Esse é o caso de “Uma dama em Paris”, em que a senhora vive uma imigrante da Estônia às voltas com um amor do passado?
“Uma dama em Paris” são as memórias de uma mulher que deixou a Estônia na pobreza e sobreviveu na França com dificuldade, com a ajuda dos homens que conheceu e daquele por quem se apaixonou. Não penso que seja um filme sobre solidão, como algumas pessoas dizem, e sim um filme sobre a realidade de alguém que deu adeus ao sexo, mas não ao amor.
Há dois filmes seus ainda inéditos para estrear no Brasil: “La Duchesse de Varsovie”, de Joseph Morder, e “O Gebo e a sombra”, de Manoel de Oliveira. A senhora mantém uma produtividade invejável, atuando em uma média de dois longas por ano. Como avalia o cinema feito hoje na França?

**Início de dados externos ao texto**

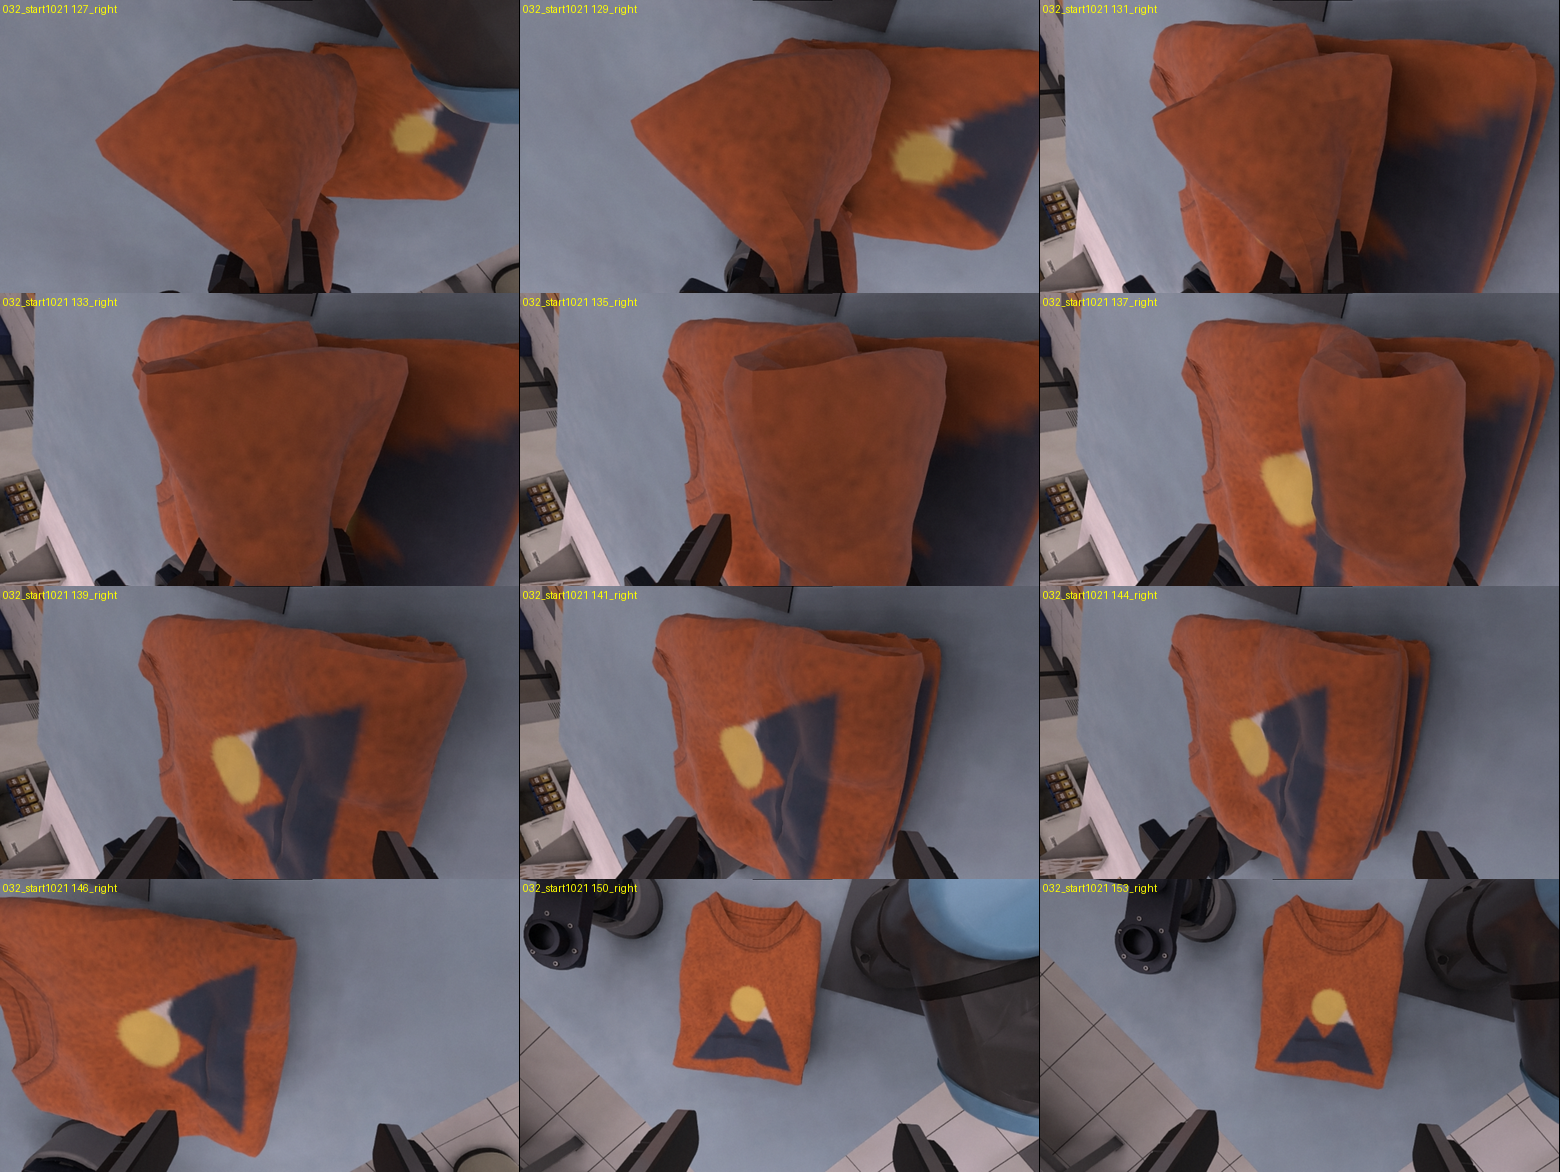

Há muita coisa sendo produzida e você se depara como filmes incríveis como “La vie d’Adèle”. Mas o que lamento no cinema contemporâneo, de modo geral, é que as relações sexuais no cinema vêm se vulgarizando num ponto que beira a estética pornô. É assim em todo canto. Quando comecei, os diretores tratavam as mulheres nas telas com mais poesia, mesmo pelo viés sexual. Essa história de me enxergarem como mito só me interessa num ponto: saber que apareci em um momento no qual havia diretores interessados em falar da força da mulher. E eu servi a esses cineastas da forma que pude. Hoje, o cinema se “masculiniza” de uma forma estranha. Você vê mais filmes sobre homens, sobre cobiça, sobre riqueza. Onde fica a mulher nisso?